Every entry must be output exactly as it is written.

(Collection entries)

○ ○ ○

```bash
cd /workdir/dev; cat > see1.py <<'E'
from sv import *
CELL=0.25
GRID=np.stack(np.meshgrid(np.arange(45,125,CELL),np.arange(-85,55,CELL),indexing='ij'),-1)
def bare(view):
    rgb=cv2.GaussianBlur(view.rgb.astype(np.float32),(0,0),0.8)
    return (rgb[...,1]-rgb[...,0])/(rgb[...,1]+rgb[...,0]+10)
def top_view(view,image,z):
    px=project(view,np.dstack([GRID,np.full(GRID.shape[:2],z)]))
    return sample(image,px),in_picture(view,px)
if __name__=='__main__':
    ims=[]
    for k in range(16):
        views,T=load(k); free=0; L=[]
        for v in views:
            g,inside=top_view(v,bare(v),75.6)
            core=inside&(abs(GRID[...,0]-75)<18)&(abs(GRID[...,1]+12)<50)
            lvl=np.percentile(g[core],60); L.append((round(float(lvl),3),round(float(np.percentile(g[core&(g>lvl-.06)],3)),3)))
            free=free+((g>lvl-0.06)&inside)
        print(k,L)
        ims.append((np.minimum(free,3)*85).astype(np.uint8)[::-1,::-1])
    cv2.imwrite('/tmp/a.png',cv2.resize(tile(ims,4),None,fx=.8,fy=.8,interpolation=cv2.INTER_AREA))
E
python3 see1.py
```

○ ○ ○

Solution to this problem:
```bash
cd /workdir/dev; cat > see1.py <<'E'
from sv import *
CELL=0.25
GRID=np.stack(np.meshgrid(np.arange(45,125,CELL),np.arange(-85,55,CELL),indexing='ij'),-1)
def bare(view):
    rgb=cv2.GaussianBlur(view.rgb.astype(np.float32),(0,0),0.8)
    return (rgb[...,1]-rgb[...,0])/(rgb[...,1]+rgb[...,0]+10)
def top_view(view,image,z):
    px=project(view,np.dstack([GRID,np.full(GRID.shape[:2],z)]))
    return sample(image,px),in_picture(view,px)
if __name__=='__main__':
    ims=[]
    for k in range(16):
        views,T=load(k); free=0; L=[]
        for v in views:
            g,inside=top_view(v,bare(v),75.6)
            core=inside&(abs(GRID[...,0]-75)<18)&(abs(GRID[...,1]+12)<50)
            lvl=np.percentile(g[core],60); L.append((round(float(lvl),3),round(float(np.percentile(g[core&(g>lvl-.06)],3)),3)))
            free=free+((g>lvl-0.06)&inside)
        print(k,L)
        ims.append((np.minimum(free,3)*85).astype(np.uint8)[::-1,::-1])
    cv2.imwrite('/tmp/a.png',cv2.resize(tile(ims,4),None,fx=.8,fy=.8,interpolation=cv2.INTER_AREA))
E
python3 see1.py
```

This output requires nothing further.